O cinema dos Domingos e o cinema das Segundas

Para Domingos Oliveira, cinema é, antes de tudo, arte. Para os distribuidores, cinema é, antes de tudo, o número de espectadores nas salas, consultado religiosamente nas segundas-feiras. É óbvio que o cinema é as duas coisas, e o Domingos sabe disso. Mas a ênfase num dos pólos faz  muita diferença. Ele escreveu um belo texto no Globo do dia 26 de janeiro, com o título de “Uma nova receita para o cinema brasileiro”, e o objetivo principal deste post é fornecer o respectivo link. Aí vai.

O texto já teve repercussões. Os cineastas José Joffily, Murilo Salles e Lucia Murat filiaram-se às colunas de Domingos e escreveram, no dia 29, o texto “Direito à diversidade”. Veja aqui.

Lembrei imediatamente do Alberto Salvá, que há muito tempo tem demonstrado pela internet todo o seu inconformismo com as atuais regras de produção do cinema brasileiro. Ora, se cinco nomes consagrados – ou alguém aí duvida que Domingos, Joffily, Murilo, Lucia e Salvá estão entre os GRANDES diretores do cinema brasileiro? – expressam suas dificuldades para exercer sua arte (e sua profissão), é óbvio que tem alguma coisa errada com nossas leis de incentivo e com nossa atual estratégia pública de financiamento e circulação de filmes.

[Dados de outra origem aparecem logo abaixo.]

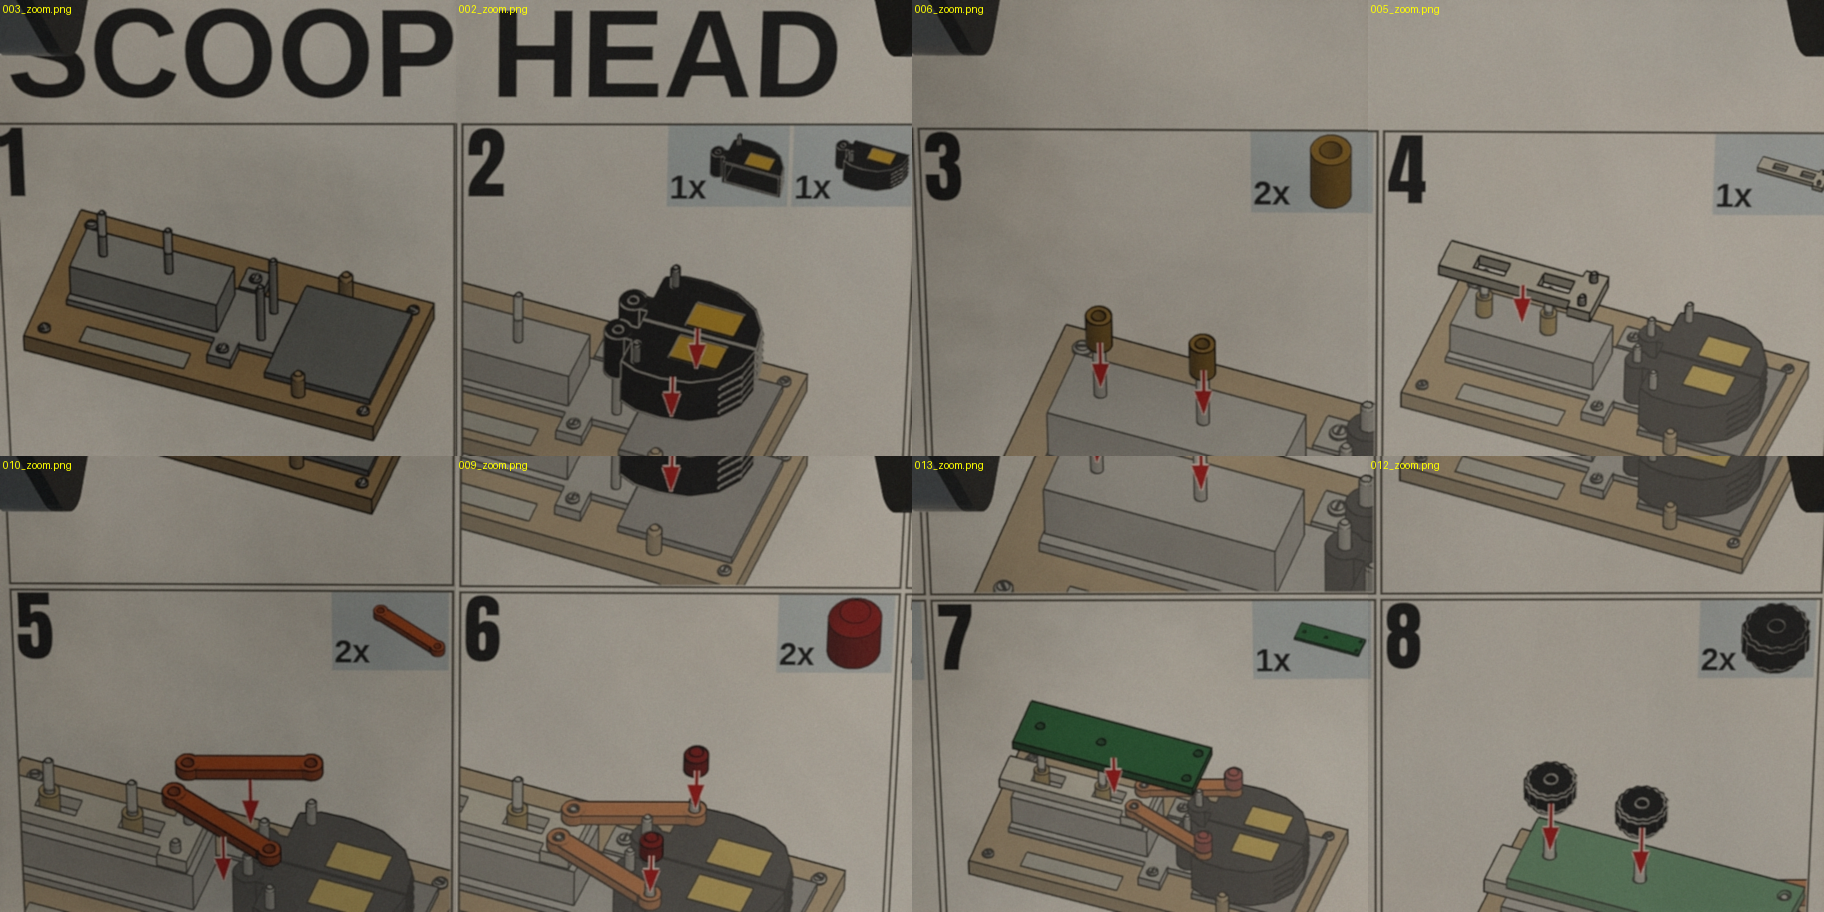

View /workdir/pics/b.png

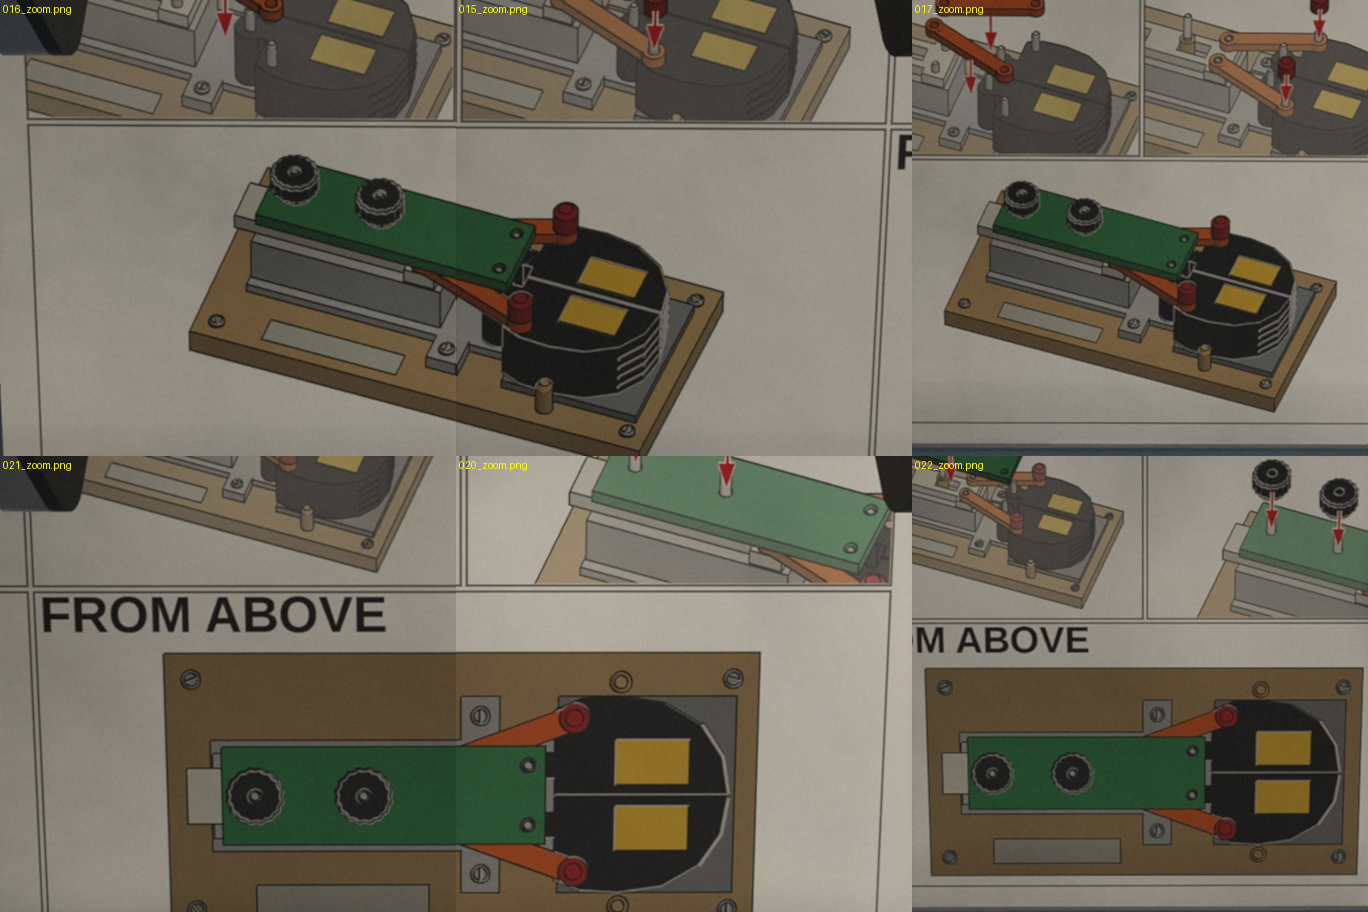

Daqui da França, vou dar o meu modesto pitaco,  considerando o cenário que me cerca. Em primeiro lugar, basta olhar a programação das salas para verificar que o cinema de Hollywood também é muito forte por aqui. Os blockbusters têm campanhas de marketing extraordinárias e ocupam muitos cinemas. Mas – graças a uma legislação que começou a ser estabelecida depois da Segunda Guerra Mundial e está em constante revisão e aperfeiçoamento – os filmes norte-americanos dificilmente ocupam mais da metade do mercado. O cinema francês é muito forte e briga de igual para igual. “Gainsbourg” está em centenas de salas. “Oceans” – um documentário! – a mesma coisa. Isso sem falar de “Complices”, um filme policial que estreou nesta semana, que tem seus cartazes espalhados em todas as estações de metrô.

Não sei se o Domingos diria que estes filmes são de arte. Provavelmente não. Eles têm grandes orçamentos de produção e marketing. Mas os pequenos filmes franceses, com orçamentos equivalentes aos brasileiros médios, também estão em cartaz. A maioria, como no Brasil, não se paga. Arte é assim. Às vezes não se paga. Ou, quando se paga, o artista não recebe, porque já morreu, ou porque fez acordos comerciais errados. Mas o Estado continua investindo pesadamente na arte e nos artistas.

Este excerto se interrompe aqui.